Doug Ewell wrote:

Sorry, make that:

"For many years, there was hardly any system that did not implement
ISO 8859-1 but implemented Unicode, but there were systems that did
the opposite."

So? It was, and it still often is, better to use ISO 8859-1 rather than Unicode, in situations where there no tangible benefit, or just a smal l benefit, from using Unicode. For example, many people are still conservative about encodings in e-mail, for good reasons, so they use ISO 8859-1 or, as you did in your message, windows-1252.

On the other hand, this isn’t comparable to ZWNBSP vs. WJ. These control characters do the same job in text, as per the standard, so the practical question is simply which one is better supported. ISO 8859-1 and Unicode perform very different jobs, so that using ISO 8859-1, you limit your character repertoire (at least as regards to directly representable characters, as opposite to various “escape notations”). If you don’t need anything outside the ISO 8859-1, the choice used to be very simple, though nowadays it has become a little more complicated (as e.g. Google Groups seems to munge ISO 8859-1 data in quotations but processes UTF-8 properly)
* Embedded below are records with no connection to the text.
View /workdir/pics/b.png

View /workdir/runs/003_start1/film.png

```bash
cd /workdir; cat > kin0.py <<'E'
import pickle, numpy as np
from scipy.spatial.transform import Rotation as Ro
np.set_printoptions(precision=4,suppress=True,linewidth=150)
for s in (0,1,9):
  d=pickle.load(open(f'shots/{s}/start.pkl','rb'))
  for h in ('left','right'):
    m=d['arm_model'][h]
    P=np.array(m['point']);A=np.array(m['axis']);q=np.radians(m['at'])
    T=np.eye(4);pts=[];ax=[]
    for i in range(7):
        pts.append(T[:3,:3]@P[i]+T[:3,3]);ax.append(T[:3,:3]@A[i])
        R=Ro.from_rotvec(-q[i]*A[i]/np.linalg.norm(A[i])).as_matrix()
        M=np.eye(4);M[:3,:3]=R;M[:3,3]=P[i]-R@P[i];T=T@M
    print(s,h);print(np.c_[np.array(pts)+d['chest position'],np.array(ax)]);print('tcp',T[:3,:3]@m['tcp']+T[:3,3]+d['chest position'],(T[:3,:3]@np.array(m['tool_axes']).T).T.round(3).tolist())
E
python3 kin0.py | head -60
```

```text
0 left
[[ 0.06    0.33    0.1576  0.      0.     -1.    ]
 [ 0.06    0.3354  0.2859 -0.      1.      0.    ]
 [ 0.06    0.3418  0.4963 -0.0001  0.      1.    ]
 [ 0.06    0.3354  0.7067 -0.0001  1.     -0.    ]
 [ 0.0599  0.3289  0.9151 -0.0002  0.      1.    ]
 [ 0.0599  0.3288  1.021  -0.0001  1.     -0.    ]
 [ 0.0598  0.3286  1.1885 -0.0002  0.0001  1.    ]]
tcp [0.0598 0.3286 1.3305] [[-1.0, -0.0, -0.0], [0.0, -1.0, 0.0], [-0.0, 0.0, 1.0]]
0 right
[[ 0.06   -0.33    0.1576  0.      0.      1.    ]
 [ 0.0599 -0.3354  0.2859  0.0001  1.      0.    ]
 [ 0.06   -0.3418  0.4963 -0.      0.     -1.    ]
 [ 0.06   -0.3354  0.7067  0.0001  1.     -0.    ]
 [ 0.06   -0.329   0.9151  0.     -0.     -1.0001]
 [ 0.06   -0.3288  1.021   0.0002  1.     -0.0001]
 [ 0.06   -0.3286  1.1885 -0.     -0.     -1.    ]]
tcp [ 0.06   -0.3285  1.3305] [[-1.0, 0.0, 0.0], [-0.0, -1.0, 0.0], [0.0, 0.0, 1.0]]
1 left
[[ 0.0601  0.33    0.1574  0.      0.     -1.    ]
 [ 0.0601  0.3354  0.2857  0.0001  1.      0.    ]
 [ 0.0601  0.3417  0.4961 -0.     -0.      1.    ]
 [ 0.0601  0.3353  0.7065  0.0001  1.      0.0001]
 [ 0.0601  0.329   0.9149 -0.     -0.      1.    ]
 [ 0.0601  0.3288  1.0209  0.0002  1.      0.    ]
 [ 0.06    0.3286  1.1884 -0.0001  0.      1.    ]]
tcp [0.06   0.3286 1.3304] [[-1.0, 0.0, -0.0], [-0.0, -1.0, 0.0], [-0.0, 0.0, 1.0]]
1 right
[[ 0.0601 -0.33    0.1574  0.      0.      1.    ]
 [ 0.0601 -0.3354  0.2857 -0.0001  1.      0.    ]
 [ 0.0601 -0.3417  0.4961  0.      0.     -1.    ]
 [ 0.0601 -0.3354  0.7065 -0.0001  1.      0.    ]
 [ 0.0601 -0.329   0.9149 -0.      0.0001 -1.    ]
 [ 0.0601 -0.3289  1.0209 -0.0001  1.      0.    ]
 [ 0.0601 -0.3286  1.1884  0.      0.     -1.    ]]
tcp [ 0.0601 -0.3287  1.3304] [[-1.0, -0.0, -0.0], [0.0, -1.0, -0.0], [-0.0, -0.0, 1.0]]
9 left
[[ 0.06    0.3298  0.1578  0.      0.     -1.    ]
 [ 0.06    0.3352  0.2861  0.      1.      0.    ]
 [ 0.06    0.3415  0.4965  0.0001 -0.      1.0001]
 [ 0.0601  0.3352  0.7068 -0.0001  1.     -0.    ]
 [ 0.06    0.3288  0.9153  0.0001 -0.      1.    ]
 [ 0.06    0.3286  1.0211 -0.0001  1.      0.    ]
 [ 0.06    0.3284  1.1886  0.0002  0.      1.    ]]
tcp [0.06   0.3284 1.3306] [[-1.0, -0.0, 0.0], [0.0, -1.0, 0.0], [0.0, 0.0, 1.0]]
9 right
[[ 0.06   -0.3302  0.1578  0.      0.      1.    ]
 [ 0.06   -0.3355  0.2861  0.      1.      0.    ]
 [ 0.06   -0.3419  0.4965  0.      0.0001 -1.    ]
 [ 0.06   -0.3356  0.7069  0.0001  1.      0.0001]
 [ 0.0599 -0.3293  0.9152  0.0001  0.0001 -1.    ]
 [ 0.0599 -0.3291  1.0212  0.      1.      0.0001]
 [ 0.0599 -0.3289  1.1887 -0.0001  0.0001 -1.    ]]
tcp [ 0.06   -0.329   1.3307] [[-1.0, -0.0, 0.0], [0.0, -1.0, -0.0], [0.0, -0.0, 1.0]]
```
I'd be interested in seeing a partial list of systems or applications
that implement U+FEFF as ZWNBSP, with all of the (non-BOM) semantics
that implies, or existing texts that use U+FEFF for that purpose.  I'd
be surprised if there were many.

I won’t make any statements about full compliance, but in Microsoft Office Word 2007, U+FEFF alias ZWNBSP does its basic job (inside text) in most situations whereas U+2060 alias WJ seems to be not recognized at all and appears as some sort of a visible box. So to have a job jone, there is not much of a choice. (Word 2007 fails to honor ZWNBSP semantics after EN DASH, which is bad, but it does not make it useless in other situations.)